Stepping beyond therapeutic protein products, the system described here could be used to verify the integrity of vaccines. As stated in the introduction, during one study of the vaccine distribution cold chain in India as much as 76% of the vaccine vials tested showed evidence of spoilage11. A system similar to the one presented here could be used to verify the quality of the vaccine material being used during a vaccination event. By catching spoiled material before it’s administered to patients the efficiency of a vaccination program can be improved. A more aggressive application of the system may allow a reduction in vaccine wastage. A large source of wastage in vaccine delivery in India has to do with the incomplete utilization of vaccines packaged in multi-dose vials8. When a vaccination event is held the best practices require that at the end of the event any opened vaccine vial be discarded, and that any unopened vial that has been issued but unused across three vaccination sessions also be discarded8. This is to ensure the safety and efficacy of the vaccines. A system that can determine if the vaccine in an opened vial is still good could allow the re-issuing of opened vaccine vials and unused but previously issued vials, while at the same time catching material that should be in good condition but that may have experienced degradation due to an undocumented problem with storage conditions. In this application there is a direct risk to the patient, since it will allow the use of material that would have previously been discarded, and determining if the system presented here is adequate for this task will require extensive testing on a wide range of high quality and degraded vaccine material. Beyond protein based medicine and vaccines, there is currently need for a counterfeit medicine detection tool. The World Health Organization Global Surveillance and Monitoring Systems report49 estimates that about US$30.5 billion is spent worldwide on substandard and falsified medical products, resulting in significant threats to the health of patients.
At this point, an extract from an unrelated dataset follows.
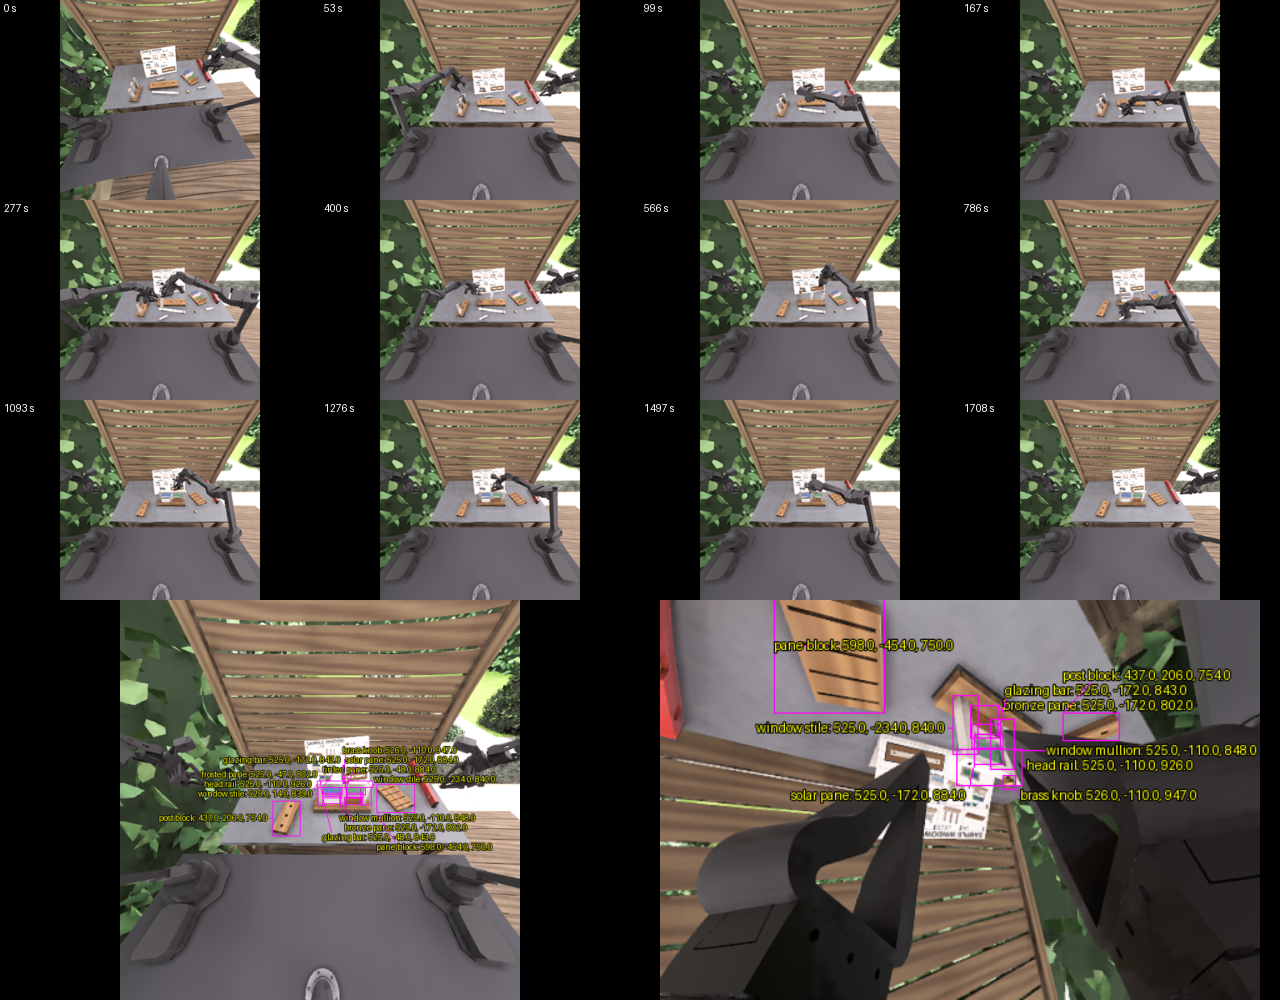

The basic approach presented in this paper, build a classifier based on the normal state of a protein and then try to determine when that protein is degraded, can also be applied to diagnostic applications of Raman spectroscopy. Particularly, this approach can be applied to the analysis of biofluids which is an active area of spectroscopy research50,51. Changes in the gylcosylation state of mucin proteins in mucus/sputum could be used for diagnosis of COPD52, levels of serum albumin can be indicative of liver failure53, and relative levels of albumin to IgG, IgA, and IgM can be markers for diseases of the kidneys and liver54. Mucin proteins in mucus55 along with albumin, IgG, IgA and IgM in serum56 all occur at concentrations high enough to be directly visible in the system presented here. In this diagnostic application there can be a wealth of data for the “no-disease” state from the population of healthy patients and a much smaller amount of data from the population with a disease. A variant detection approach could be used to identify that a change has occurred in the patients’ serum or mucus proteome, signaling the need for further investigation.